On Sunday our friend and beloved community member Vikki Marie was in hospital after cancer surgery on her lungs. Laurel stood in for the Reverend Doctor at her Roman Catholic Women Church community Our Lady of Guadalupe Tonantzin. We are posting Laurel’s homily notes here because they relate to our community conversations on alternative economics.
In our lectionary offerings today the Epistle (1 Corinthians 15:45-49), as is often the case (or at least I think so) is a bit of an outlier, it doesn’t fit with the rest of the theme.
But it is this beautiful reflection on Adam and Jesus and consequently what it means to be human.
It’s about Adam -before this being was separated into two genders
The passage reminds us that Adam, comes from earth, soil, the land
indeed the Hebrew word Adam shares a root with Adamah the word for earth
So it’s a bit of a word play like human humus
And Adam only becomes animate through the Breath or Spirit of God
So it is a reminder that we too are earth and wind, land that breathes and acts
The rest of the lectionary readings have a more unified theme which I would call
Doing the Unexpected to Subvert Power (it’s actually a bit of a biblical mandate)
In the Hebrew bible reading (1 Samuel 26) In the transition of kingship from Saul and David
David has the opportunity to have Saul killed, but he doesn’t do it
He has the power over his enemy but he does not use it (in recognition of another power)

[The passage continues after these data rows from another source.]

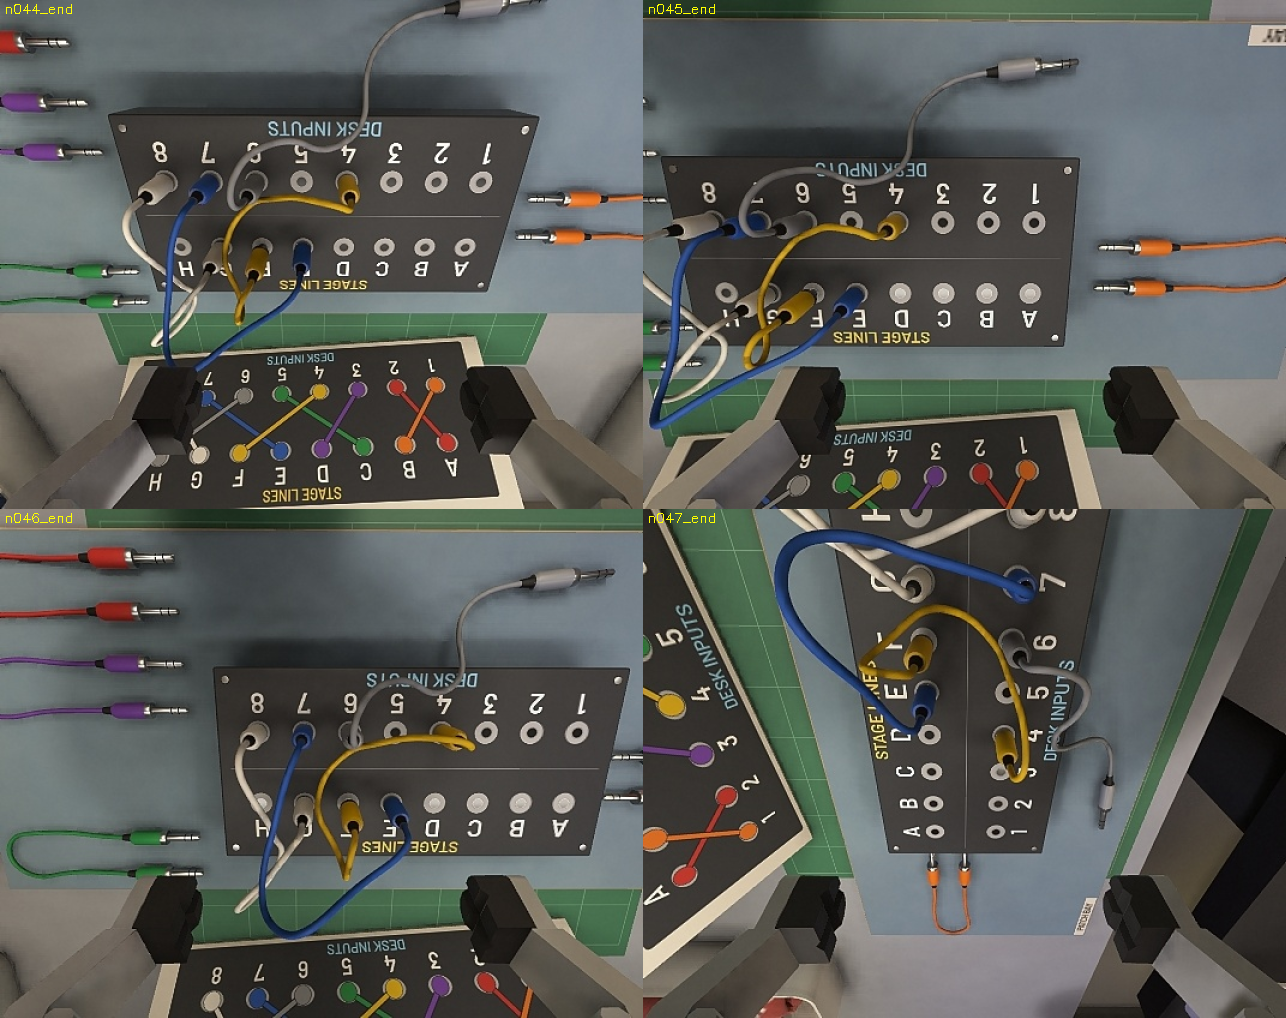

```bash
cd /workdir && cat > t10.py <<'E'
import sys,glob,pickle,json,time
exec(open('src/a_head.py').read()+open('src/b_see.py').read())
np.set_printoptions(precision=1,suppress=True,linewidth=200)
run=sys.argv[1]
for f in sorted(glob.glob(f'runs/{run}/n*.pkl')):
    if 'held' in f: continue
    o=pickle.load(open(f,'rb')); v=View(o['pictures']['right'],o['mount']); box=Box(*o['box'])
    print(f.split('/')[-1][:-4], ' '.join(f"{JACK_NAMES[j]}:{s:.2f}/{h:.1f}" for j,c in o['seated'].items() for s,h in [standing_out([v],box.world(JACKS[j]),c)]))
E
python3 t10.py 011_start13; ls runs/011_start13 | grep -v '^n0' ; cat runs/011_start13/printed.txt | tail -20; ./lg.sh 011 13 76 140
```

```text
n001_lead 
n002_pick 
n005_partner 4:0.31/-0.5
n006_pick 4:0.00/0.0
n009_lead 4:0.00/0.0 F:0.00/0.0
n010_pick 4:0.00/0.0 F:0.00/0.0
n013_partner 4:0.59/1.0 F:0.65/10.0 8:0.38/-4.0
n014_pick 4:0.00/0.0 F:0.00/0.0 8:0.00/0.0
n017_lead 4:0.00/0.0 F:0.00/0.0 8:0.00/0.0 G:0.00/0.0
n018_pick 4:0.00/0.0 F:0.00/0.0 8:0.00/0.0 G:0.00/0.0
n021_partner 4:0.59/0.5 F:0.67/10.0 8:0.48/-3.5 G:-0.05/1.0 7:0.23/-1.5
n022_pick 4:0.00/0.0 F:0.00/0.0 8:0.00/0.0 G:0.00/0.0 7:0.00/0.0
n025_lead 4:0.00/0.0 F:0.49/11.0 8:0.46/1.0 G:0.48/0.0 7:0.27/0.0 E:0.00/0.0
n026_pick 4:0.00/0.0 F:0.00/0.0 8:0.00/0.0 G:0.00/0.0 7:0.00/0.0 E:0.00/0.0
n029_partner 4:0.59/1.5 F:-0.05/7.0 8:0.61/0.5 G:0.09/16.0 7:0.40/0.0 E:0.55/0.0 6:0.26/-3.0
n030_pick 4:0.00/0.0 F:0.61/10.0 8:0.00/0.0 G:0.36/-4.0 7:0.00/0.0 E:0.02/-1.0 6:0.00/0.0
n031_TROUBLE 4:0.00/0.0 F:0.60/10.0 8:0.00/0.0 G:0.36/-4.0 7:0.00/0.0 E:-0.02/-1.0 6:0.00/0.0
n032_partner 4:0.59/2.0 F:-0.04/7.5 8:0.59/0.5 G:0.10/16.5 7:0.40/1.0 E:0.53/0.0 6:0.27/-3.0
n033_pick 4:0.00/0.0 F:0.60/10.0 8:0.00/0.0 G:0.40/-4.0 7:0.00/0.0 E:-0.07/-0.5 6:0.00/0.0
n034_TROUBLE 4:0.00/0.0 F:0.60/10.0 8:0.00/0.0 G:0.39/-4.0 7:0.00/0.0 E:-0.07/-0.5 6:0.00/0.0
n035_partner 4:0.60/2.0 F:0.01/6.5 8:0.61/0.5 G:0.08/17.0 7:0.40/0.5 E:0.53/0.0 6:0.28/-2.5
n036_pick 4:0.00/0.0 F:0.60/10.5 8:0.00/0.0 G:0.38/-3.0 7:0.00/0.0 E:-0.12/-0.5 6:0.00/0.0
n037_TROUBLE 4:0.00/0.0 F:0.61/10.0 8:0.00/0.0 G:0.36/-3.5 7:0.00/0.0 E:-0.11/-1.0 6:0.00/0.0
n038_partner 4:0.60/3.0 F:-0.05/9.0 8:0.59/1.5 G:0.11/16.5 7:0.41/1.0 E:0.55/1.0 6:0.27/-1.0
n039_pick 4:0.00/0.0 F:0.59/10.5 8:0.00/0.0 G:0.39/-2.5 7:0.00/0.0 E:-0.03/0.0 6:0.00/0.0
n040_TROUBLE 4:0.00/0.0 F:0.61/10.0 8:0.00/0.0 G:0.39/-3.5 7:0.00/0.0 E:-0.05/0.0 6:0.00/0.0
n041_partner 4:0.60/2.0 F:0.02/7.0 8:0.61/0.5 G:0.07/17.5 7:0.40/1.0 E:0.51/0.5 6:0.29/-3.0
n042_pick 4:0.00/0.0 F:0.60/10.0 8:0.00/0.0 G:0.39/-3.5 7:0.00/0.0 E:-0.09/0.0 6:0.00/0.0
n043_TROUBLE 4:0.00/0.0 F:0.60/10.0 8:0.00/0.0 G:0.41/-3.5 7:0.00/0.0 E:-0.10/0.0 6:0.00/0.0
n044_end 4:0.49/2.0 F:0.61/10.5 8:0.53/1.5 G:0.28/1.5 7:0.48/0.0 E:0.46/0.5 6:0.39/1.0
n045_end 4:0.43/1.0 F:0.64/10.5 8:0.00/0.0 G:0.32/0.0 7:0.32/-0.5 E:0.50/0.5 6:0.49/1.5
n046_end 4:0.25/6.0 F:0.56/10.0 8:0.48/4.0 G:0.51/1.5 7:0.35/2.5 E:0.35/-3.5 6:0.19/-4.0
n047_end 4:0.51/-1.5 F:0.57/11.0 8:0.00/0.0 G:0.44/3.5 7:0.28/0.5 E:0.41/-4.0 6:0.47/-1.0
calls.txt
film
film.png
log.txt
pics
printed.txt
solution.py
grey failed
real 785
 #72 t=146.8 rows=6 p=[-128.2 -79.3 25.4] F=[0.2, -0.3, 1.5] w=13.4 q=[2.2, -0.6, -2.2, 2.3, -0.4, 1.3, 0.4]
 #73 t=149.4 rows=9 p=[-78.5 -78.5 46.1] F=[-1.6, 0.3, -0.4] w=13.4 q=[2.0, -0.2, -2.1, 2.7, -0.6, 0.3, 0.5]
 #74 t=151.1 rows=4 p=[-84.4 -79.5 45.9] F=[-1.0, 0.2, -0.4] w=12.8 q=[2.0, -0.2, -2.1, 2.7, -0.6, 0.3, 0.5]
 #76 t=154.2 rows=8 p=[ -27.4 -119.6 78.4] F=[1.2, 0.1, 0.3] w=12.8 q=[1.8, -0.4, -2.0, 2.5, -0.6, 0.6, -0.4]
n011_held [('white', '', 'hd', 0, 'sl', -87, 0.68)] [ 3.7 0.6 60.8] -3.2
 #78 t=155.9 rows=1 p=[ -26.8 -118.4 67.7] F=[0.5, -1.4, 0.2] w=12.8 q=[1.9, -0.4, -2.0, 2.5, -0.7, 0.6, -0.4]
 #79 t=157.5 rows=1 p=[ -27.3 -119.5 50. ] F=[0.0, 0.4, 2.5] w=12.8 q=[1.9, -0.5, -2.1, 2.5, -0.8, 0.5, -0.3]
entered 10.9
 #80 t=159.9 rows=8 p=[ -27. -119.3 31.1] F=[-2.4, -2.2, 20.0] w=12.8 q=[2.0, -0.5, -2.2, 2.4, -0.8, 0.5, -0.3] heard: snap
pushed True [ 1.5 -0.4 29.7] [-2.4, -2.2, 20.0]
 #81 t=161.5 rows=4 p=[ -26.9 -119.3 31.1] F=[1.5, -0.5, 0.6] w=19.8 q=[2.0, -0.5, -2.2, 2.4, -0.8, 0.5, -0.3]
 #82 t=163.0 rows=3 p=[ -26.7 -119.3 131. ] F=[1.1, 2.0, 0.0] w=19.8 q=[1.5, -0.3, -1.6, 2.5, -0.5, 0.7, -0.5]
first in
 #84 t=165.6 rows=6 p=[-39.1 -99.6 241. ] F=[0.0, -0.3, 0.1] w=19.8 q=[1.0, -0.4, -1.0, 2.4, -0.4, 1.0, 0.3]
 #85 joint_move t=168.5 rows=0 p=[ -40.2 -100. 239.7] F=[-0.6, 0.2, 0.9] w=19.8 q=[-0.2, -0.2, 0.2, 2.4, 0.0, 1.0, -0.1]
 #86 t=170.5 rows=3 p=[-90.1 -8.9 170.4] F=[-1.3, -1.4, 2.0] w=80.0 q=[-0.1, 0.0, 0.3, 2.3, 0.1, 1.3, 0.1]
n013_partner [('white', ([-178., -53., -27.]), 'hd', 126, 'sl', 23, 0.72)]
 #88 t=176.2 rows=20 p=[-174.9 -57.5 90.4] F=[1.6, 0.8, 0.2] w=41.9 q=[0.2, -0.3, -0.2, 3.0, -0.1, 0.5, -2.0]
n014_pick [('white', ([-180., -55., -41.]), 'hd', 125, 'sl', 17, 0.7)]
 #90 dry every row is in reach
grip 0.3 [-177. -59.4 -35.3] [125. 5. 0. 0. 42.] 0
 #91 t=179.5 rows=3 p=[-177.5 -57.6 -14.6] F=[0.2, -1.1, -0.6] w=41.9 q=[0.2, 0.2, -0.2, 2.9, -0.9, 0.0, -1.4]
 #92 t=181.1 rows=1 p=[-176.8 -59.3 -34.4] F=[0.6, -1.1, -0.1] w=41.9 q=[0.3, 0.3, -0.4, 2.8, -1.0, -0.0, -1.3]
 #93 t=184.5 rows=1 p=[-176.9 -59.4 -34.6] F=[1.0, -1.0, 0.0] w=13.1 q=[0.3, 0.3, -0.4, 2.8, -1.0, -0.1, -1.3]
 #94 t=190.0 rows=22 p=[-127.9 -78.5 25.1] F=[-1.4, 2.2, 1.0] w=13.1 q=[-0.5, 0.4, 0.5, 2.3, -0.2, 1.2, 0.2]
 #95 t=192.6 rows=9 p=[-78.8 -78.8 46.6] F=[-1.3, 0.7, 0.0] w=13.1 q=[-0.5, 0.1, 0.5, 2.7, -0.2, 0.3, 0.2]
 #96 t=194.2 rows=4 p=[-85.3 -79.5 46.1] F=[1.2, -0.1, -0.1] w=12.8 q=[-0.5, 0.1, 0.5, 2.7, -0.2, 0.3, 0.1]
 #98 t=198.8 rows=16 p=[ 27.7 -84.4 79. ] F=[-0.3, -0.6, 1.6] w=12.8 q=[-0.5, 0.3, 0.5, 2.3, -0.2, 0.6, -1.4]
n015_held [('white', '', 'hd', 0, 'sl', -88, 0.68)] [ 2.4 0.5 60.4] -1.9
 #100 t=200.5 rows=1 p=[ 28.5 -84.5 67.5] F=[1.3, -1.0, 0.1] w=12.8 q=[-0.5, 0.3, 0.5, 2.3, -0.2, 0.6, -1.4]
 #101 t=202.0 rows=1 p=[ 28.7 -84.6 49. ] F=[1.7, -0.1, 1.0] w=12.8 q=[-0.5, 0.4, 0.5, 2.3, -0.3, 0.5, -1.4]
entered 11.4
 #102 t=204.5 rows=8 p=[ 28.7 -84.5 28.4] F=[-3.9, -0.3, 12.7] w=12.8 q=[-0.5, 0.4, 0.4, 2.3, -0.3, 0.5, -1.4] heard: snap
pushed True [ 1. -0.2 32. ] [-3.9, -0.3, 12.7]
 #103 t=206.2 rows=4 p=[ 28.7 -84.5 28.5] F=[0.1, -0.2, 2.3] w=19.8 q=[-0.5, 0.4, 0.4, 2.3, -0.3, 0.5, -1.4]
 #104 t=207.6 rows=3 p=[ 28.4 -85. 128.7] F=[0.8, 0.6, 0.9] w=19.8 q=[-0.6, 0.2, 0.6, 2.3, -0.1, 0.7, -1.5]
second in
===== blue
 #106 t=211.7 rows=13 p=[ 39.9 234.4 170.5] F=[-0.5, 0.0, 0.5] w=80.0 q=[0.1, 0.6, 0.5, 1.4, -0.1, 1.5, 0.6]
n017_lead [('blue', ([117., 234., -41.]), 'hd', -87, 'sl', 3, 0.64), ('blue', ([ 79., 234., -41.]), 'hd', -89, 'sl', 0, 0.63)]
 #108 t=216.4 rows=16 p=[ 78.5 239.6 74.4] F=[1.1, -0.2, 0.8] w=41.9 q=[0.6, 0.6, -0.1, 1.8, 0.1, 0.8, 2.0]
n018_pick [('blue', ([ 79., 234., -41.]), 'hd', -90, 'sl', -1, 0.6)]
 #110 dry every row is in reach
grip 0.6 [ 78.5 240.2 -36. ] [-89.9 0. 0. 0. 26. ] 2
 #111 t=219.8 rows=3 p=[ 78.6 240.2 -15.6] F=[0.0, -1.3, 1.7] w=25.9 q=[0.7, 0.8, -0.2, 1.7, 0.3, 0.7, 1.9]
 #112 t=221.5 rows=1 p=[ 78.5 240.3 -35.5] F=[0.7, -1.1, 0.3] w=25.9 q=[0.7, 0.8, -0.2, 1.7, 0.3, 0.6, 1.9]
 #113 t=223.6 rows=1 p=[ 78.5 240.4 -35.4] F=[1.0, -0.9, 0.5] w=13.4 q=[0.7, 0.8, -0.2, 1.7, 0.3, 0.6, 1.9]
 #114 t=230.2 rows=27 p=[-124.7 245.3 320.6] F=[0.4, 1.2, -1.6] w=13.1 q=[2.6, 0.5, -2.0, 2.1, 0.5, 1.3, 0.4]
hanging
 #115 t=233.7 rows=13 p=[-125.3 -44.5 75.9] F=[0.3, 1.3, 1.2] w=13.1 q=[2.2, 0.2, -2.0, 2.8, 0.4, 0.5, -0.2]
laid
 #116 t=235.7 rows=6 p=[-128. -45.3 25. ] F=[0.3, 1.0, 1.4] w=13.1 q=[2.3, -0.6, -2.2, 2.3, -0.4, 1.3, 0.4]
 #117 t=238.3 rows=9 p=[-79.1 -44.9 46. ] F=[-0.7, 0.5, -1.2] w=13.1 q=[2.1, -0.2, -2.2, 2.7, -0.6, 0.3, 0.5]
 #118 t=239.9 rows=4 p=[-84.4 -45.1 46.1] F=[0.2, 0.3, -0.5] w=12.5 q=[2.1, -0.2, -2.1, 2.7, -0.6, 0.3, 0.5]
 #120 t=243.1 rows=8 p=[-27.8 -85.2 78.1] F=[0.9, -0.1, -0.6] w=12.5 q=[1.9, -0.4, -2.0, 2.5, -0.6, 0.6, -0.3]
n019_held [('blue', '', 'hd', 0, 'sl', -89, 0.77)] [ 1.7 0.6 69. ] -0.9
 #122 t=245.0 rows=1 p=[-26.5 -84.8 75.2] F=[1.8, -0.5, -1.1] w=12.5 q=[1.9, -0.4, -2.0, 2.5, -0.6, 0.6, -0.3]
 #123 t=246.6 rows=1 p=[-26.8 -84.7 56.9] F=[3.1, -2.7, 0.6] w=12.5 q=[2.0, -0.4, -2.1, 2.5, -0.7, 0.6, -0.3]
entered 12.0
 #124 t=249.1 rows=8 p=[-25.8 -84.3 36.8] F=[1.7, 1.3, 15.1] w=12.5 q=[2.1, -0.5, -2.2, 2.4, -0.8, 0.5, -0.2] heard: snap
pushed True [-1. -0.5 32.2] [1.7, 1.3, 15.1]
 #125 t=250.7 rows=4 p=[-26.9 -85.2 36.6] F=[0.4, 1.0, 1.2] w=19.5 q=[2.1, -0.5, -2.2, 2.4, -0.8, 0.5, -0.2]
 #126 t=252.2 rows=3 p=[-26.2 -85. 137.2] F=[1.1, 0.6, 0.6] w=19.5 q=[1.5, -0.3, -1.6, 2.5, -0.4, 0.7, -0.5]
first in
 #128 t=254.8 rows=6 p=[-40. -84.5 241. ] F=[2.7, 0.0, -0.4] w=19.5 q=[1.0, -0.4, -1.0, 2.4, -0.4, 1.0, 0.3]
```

In the Psalm (103) we are reminded that God does not deal with us by counting up our wrongs but rather with pardon, kindness, compassion, redemption, and mercy
Again doing the unexpected, refraining from using destructive power
Now in the gospel (Luke 6:27-38) Jesus teaches the disciples about how to respond to enemies
love your enemies, do good to those who hate you,
bless those who curse you, pray for those who mistreat you.To the person who strikes you on one cheek,
offer the other one as well,
and from the person who takes your cloak,
do not withhold even your tunic
Walter Wink has done some work on understanding those passages in terms of nonviolent resistance to political systems that are very much about the way the kingdom movement, the Jesus community, could do the unexpected to subvert power in occupied Palestine
(and I should say very clearly that turning the other cheek is NOT instruction for situations of intimate partner violence, this passage has been misused for a long time to perpetuate harm against women and others in abusive situations)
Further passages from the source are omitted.